Response 3: Thank you for your careful comment. We agreed with that there is difference in PCE distribution between different airlines and flights. And we also found that there is difference in the same airline. Indeed, according PMF source apportionment, cleaning products may account for the largest PCE source contribution. As a result, the usage of cleaning products may be the basic cause of PCE difference between airlines, flights, or aircraft type.
Comments 4: The discussion in 3.22 and 3.2.5 is difficult to understand due to the text alone. Please use graphs, etc. as appropriate.
Response 4: Thank you for your constructive suggestion, and we appreciate it. In 3.2.2, we discussed the “Factor 2: Aircraft Cleaning/Maintenance”, and the corresponding graph is as illustrated in figure 5.
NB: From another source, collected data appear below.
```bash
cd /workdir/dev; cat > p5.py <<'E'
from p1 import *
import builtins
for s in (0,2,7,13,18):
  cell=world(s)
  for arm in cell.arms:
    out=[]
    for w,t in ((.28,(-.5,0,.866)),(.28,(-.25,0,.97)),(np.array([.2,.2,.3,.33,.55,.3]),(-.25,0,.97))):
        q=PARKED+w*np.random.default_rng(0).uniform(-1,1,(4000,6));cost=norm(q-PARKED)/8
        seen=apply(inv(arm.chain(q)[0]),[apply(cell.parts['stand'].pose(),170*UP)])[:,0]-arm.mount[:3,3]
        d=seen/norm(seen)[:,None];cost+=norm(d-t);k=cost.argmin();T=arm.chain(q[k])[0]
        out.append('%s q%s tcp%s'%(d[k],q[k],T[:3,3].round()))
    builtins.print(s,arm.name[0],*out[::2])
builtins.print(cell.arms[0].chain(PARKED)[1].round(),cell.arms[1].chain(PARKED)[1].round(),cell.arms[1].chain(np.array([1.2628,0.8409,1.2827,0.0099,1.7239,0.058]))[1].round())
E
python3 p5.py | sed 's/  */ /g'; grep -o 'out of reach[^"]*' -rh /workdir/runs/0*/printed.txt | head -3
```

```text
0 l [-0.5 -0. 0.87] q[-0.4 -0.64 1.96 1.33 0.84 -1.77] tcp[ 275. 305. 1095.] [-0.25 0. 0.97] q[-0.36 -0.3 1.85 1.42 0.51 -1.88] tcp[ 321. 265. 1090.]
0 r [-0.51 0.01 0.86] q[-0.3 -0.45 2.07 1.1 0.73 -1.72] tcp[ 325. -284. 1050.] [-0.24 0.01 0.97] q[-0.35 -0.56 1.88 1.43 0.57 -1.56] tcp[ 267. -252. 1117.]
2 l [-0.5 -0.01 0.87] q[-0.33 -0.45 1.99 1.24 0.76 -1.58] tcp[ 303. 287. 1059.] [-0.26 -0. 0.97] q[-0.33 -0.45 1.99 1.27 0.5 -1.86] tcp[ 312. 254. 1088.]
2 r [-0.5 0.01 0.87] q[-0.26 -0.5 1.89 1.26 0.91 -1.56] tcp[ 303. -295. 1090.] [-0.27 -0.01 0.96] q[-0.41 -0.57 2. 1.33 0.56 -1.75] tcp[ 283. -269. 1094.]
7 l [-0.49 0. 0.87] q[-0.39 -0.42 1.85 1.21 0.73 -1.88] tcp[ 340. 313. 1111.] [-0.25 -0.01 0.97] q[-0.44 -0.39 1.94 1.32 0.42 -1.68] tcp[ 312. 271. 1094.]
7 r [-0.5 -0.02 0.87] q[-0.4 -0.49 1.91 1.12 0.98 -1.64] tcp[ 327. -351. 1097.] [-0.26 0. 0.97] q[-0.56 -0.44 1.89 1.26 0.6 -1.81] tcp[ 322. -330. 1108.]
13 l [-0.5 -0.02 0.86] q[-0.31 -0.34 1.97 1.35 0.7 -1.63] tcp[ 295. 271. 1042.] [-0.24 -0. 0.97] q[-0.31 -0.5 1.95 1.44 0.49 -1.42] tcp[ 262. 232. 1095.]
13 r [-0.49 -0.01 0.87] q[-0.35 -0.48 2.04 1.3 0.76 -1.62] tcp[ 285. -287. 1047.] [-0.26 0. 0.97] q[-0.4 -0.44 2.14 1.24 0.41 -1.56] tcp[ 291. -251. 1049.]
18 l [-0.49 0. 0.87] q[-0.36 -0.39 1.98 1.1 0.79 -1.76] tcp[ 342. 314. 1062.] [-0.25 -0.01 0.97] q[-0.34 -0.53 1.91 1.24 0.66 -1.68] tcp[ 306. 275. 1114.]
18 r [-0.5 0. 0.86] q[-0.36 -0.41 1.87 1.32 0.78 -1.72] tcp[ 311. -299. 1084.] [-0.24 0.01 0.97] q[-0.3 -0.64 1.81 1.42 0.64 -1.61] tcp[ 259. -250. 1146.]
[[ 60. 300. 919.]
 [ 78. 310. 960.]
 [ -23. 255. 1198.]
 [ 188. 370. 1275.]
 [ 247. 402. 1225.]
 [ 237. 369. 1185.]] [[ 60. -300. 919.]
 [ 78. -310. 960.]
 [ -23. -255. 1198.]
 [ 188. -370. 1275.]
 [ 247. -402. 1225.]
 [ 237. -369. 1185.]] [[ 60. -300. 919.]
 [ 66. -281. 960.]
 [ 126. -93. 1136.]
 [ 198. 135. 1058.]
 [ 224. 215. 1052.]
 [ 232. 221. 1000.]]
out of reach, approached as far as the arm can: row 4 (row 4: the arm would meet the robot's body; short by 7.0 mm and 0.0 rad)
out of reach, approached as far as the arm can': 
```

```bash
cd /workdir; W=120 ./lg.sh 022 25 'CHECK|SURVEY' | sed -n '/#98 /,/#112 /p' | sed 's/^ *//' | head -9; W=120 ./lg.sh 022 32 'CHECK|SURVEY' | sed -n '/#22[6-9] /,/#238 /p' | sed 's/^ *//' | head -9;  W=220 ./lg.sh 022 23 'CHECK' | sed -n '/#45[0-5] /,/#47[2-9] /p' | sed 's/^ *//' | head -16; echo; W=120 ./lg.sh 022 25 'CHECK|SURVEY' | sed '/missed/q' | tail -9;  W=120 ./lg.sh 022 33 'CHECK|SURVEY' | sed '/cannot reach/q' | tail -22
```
The first paragraph of “Factor 2 had high percentage of p-xylene (92.1%)…” talked about six VOCs had high percentage in Fig.5, which are representative compounds in painting, so, the factor 2 was treated as a source of painting in daily maintenance.
The second paragraph of “Painting is one important phase in aircraft maintenance…” explained the usage of PCE in aircraft painting.
The third paragraph of “PCE is the first characteristic component of solvent-based dry-cleaning agents…” explained PCE was also used as cleaning agents for aircraft outer skin except for outer skin painting. Combined with painting usage, factor 2 was finally identified as a source of Aircraft Cleaning/Maintenance.
In section 2.3.5, we discussed the “Factor 5: Non-fuel Oil”, and the corresponding graph is as illustrated in figure 5.
The first paragraph of “Factor 5 had high percentage of benzene (93.7%)…” talked about five VOCs had high percentage in Fig.5, which are representative compounds in lubricants, so, the factor 5 was treated as a source of non-fuel oil.
The second paragraph of “oil contamination may be introduced by bleeding air into aircraft cabin…” explained the possibility that ventilation system may induce lubricant containing PCE into cabins.
If the explanation is insufficient, we can supply additional graphs or tables as needed.